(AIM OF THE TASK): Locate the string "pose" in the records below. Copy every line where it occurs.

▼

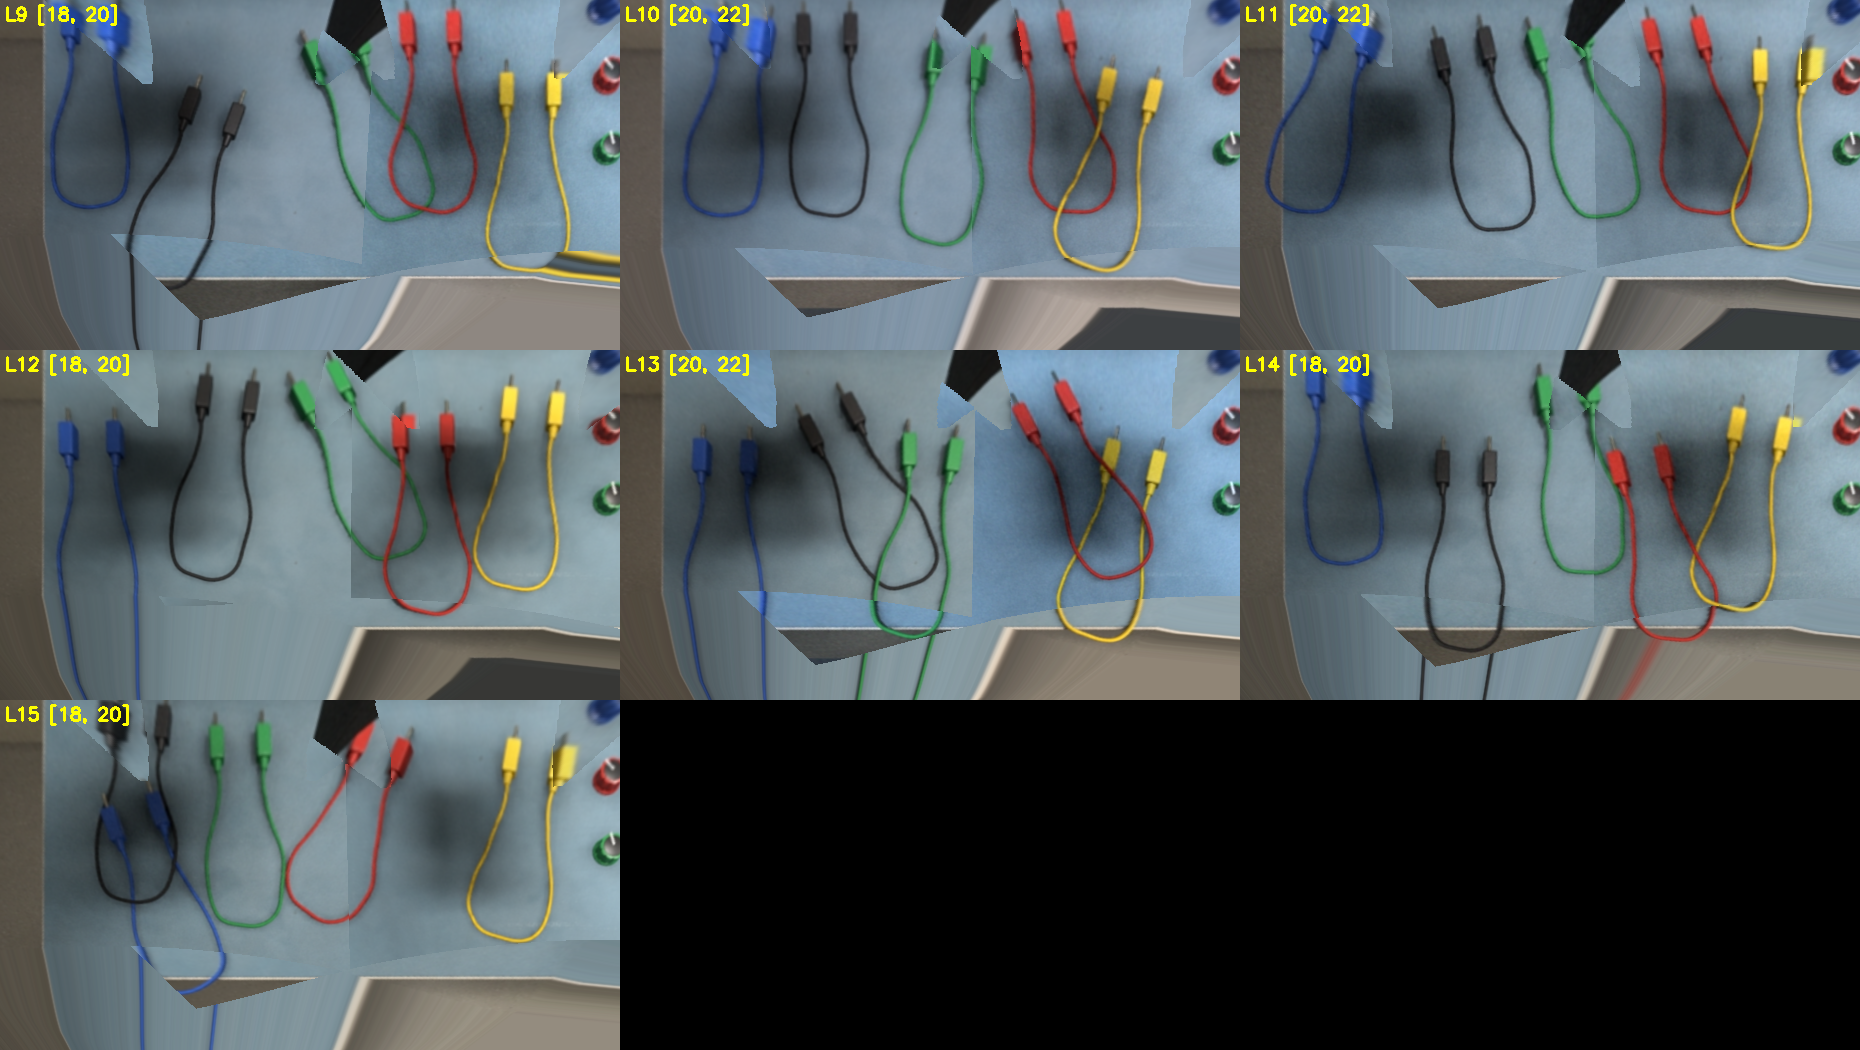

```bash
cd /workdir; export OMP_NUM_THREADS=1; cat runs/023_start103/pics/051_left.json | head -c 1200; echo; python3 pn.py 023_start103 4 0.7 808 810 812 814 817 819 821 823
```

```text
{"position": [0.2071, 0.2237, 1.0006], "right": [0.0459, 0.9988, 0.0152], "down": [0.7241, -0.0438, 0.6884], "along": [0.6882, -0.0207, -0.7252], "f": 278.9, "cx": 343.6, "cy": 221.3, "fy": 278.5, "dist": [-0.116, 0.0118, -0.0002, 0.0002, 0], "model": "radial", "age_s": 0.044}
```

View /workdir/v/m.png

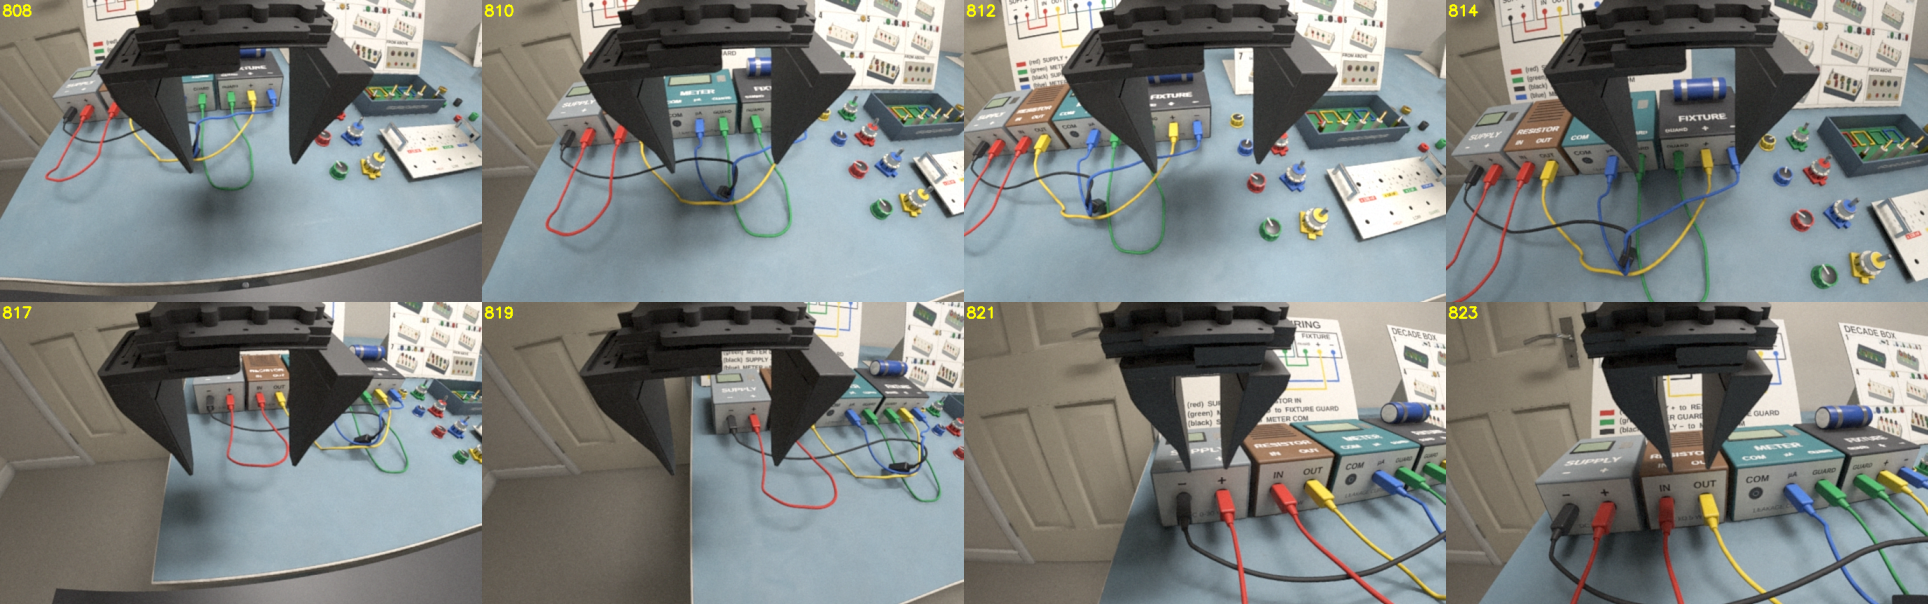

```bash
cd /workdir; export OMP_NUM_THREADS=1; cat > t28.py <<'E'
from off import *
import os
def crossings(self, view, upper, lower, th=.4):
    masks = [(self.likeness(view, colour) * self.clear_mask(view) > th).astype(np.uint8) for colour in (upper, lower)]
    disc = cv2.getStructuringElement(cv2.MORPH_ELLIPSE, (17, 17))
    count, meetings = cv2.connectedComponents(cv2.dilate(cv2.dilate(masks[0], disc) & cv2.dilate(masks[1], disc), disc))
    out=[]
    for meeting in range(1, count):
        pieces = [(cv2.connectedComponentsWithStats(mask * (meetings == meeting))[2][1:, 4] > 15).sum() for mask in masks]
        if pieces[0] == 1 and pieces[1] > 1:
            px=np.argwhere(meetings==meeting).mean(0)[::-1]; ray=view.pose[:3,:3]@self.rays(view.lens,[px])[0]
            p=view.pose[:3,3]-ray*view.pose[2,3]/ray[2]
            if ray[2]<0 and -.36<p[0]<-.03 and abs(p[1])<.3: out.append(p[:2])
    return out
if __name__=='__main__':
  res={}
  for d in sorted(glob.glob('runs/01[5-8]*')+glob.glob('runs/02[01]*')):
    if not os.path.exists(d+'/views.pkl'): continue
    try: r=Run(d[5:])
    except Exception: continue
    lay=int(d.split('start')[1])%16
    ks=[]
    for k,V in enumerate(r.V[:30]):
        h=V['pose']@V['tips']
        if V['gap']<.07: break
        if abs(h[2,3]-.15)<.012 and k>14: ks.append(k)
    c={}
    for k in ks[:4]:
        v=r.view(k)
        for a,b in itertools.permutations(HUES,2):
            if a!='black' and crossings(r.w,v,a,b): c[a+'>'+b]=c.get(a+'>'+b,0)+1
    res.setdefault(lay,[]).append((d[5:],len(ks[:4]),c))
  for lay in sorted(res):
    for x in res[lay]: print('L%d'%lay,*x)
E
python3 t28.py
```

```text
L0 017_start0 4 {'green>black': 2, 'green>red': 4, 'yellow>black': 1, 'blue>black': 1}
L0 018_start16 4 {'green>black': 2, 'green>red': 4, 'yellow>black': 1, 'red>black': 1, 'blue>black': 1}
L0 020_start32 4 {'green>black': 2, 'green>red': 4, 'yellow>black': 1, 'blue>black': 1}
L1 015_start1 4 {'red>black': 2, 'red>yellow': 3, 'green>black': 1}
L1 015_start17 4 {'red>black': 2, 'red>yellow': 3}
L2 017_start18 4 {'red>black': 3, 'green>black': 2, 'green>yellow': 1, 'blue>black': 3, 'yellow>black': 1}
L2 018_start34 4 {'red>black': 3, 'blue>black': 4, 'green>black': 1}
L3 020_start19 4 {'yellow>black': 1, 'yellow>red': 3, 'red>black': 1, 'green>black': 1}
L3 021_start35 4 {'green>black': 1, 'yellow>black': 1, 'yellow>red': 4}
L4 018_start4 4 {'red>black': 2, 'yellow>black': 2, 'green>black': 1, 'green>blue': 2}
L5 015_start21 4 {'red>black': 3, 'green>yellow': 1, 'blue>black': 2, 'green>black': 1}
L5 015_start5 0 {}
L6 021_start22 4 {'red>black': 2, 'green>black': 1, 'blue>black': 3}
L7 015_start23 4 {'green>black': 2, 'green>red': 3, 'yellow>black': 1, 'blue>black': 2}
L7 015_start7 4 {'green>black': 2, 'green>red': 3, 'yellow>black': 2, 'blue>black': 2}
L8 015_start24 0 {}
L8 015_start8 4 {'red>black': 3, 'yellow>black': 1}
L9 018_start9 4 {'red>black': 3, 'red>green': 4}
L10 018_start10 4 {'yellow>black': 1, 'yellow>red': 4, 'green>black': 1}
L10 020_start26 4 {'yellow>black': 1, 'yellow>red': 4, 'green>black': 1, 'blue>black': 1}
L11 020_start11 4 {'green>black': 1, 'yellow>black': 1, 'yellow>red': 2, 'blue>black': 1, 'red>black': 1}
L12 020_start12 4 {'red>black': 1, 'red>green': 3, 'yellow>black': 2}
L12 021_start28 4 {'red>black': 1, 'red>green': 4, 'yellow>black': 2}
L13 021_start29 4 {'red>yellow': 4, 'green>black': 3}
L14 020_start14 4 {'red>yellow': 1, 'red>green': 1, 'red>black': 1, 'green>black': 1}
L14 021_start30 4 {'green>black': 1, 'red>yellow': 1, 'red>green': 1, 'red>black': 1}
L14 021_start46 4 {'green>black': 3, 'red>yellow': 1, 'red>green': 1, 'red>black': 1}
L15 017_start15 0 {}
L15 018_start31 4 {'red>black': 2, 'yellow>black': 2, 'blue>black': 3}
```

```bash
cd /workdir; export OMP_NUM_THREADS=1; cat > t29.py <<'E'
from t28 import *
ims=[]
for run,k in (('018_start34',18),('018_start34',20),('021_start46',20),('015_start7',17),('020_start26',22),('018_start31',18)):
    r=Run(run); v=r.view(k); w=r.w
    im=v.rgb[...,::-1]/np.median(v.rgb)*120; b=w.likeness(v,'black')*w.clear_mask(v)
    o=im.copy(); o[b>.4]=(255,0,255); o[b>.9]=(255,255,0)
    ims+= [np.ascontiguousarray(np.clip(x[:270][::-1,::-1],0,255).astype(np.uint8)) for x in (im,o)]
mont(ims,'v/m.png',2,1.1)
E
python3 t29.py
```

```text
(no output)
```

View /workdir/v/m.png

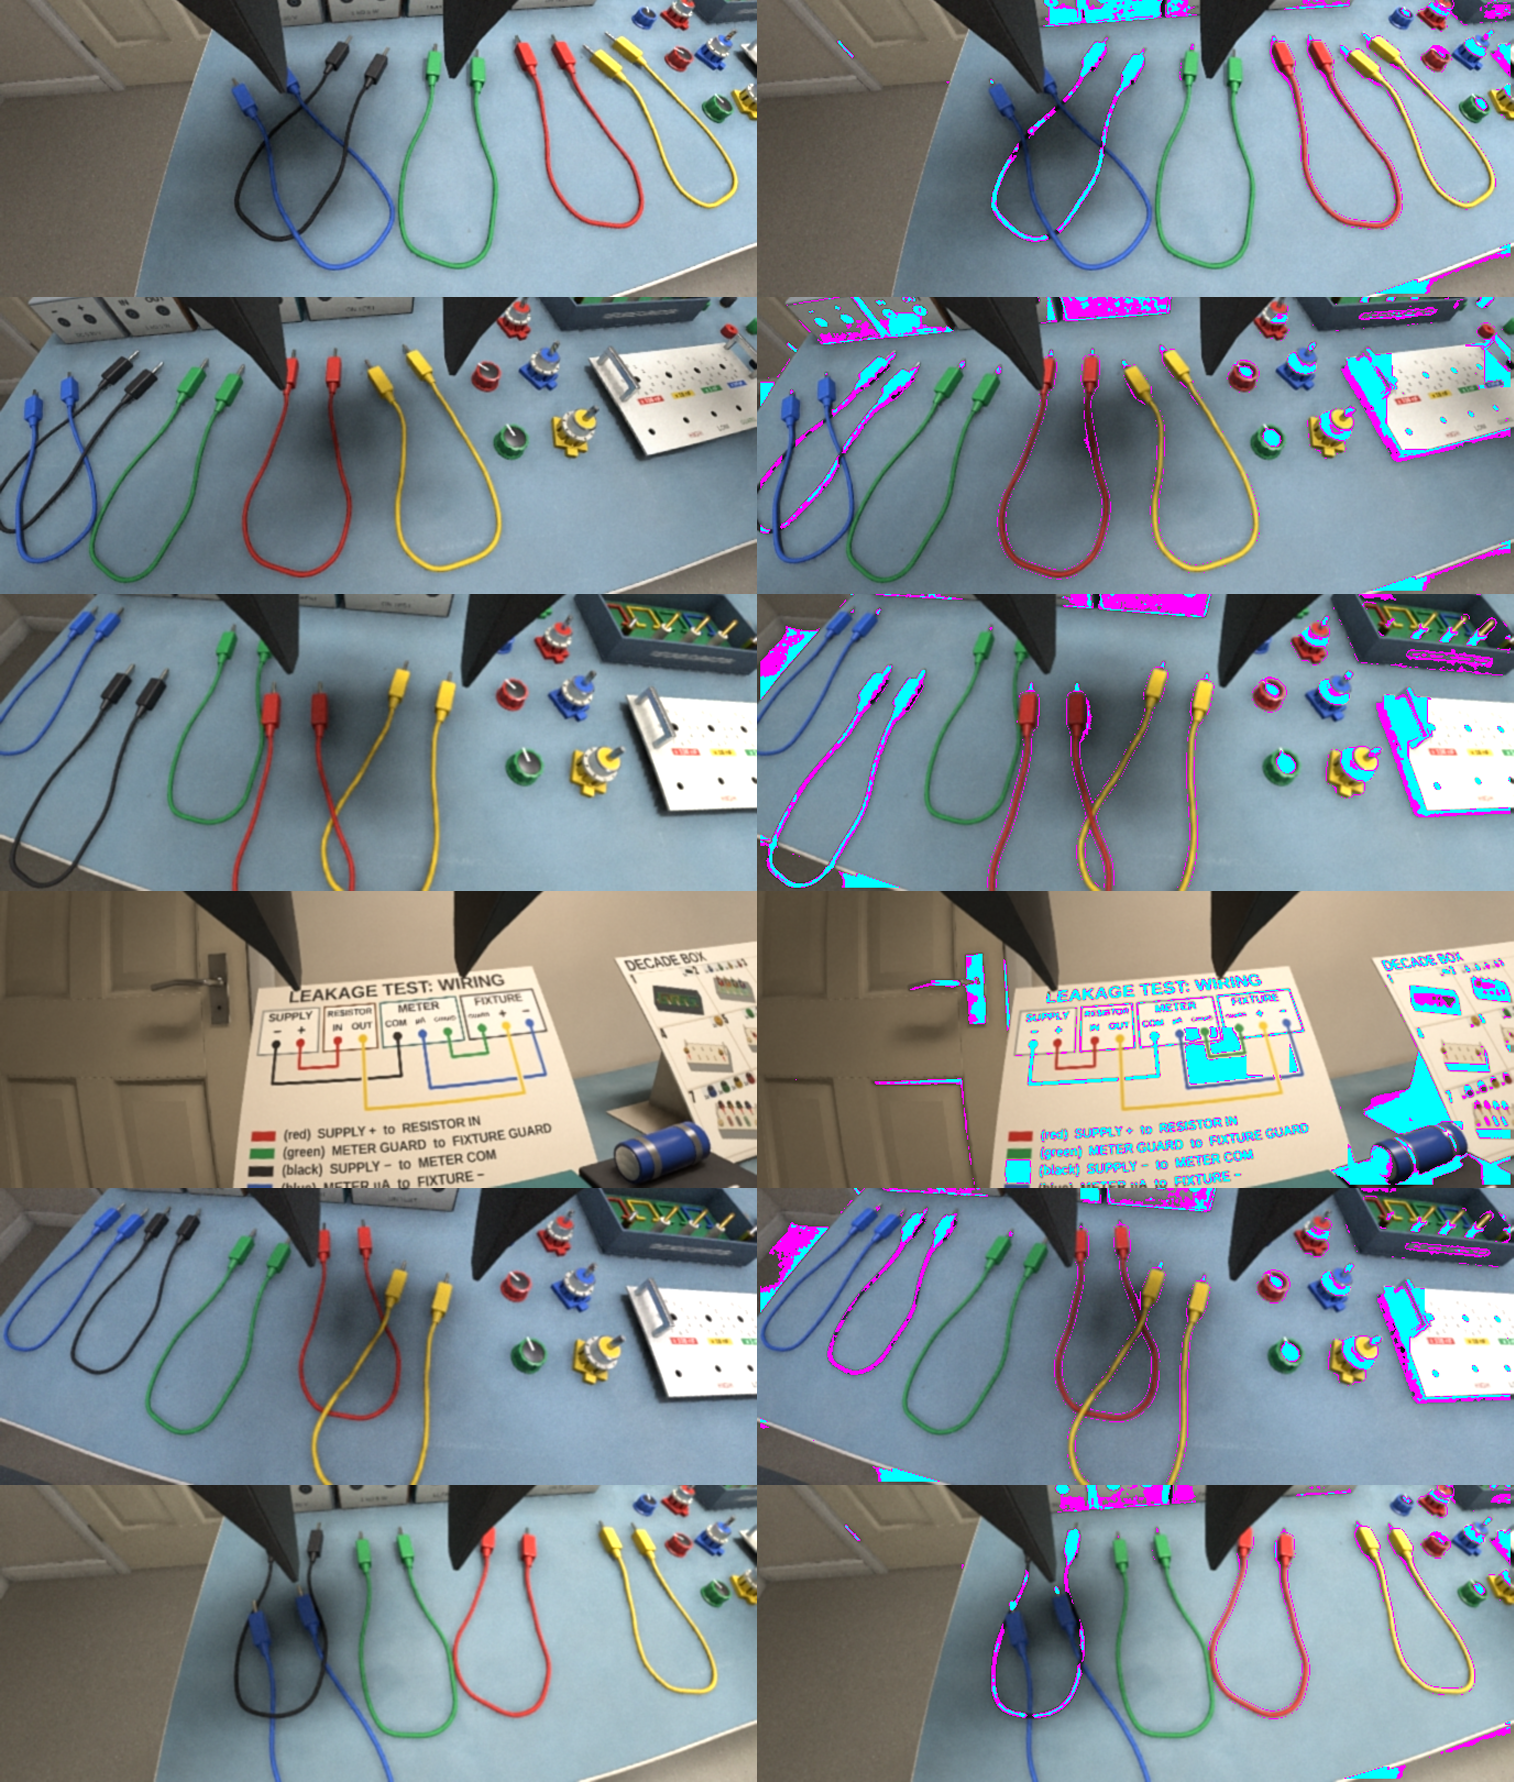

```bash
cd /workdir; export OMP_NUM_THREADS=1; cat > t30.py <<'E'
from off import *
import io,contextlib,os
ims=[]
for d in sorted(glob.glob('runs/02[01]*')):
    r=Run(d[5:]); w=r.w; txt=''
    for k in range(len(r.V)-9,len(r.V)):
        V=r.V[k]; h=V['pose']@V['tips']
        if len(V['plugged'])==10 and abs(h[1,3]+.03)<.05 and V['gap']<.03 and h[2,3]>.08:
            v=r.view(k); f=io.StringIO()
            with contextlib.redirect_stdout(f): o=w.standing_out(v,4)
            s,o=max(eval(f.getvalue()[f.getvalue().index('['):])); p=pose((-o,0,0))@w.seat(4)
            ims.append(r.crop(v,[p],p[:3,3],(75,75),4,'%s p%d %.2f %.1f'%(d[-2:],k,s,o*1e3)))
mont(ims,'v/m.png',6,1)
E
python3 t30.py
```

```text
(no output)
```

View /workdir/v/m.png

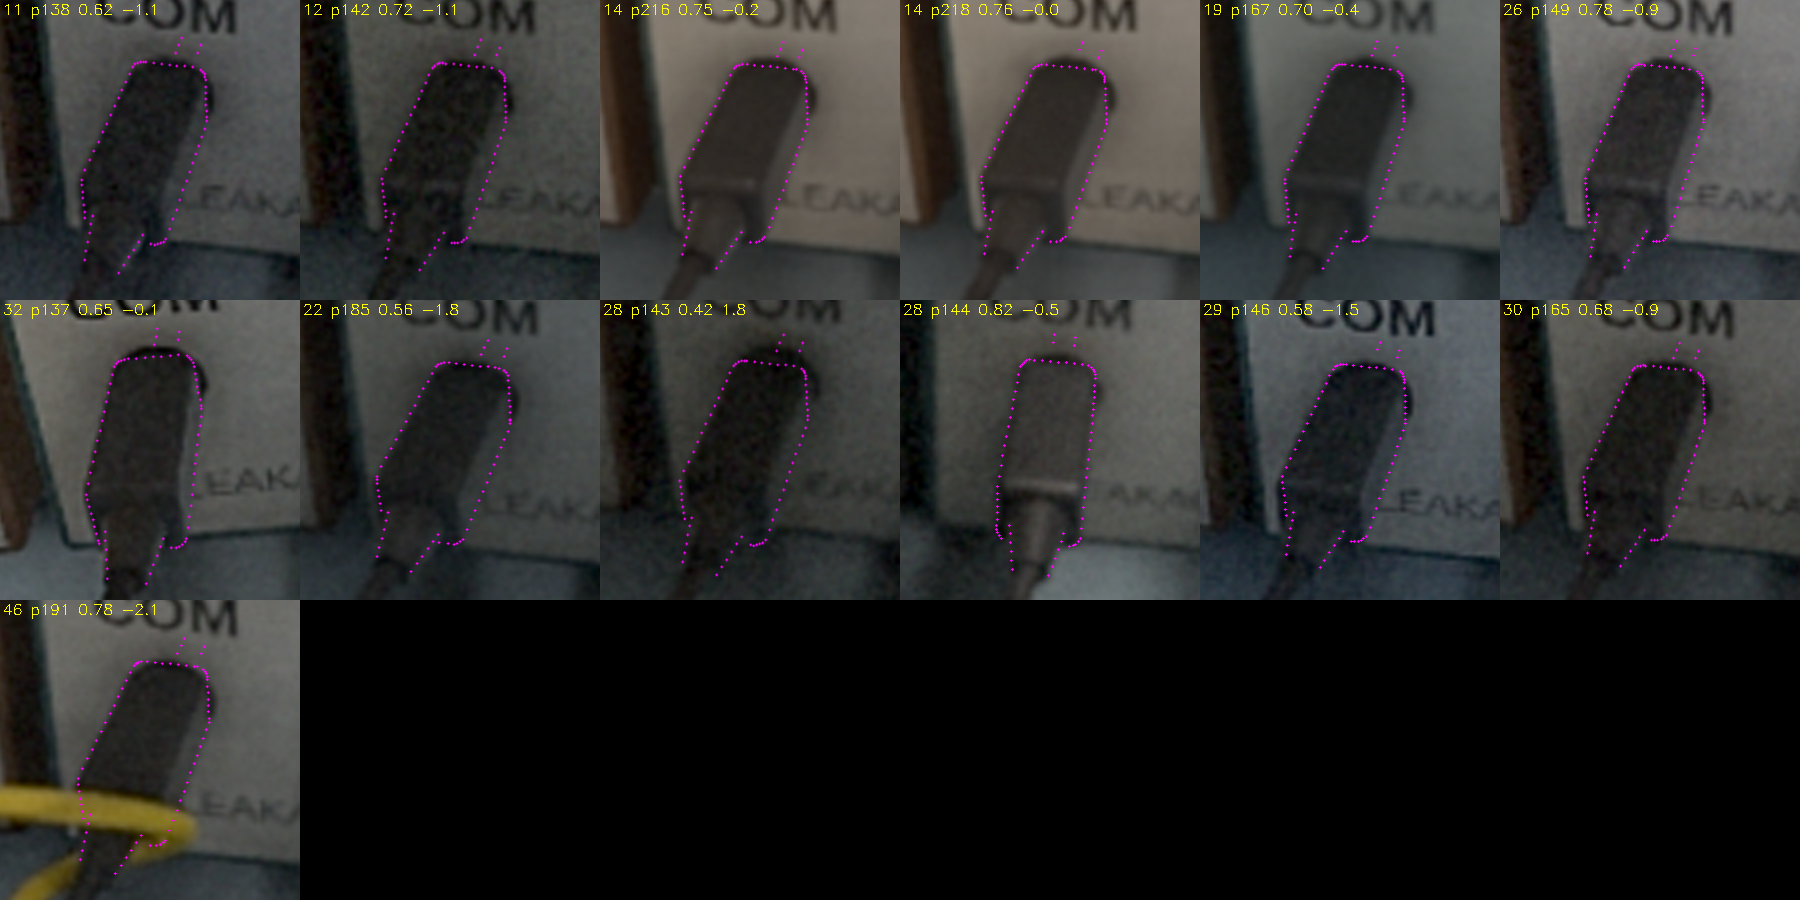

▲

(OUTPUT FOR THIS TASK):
            px=np.argwhere(meetings==meeting).mean(0)[::-1]; ray=view.pose[:3,:3]@self.rays(view.lens,[px])[0]
            p=view.pose[:3,3]-ray*view.pose[2,3]/ray[2]
        h=V['pose']@V['tips']
        V=r.V[k]; h=V['pose']@V['tips']
            s,o=max(eval(f.getvalue()[f.getvalue().index('['):])); p=pose((-o,0,0))@w.seat(4)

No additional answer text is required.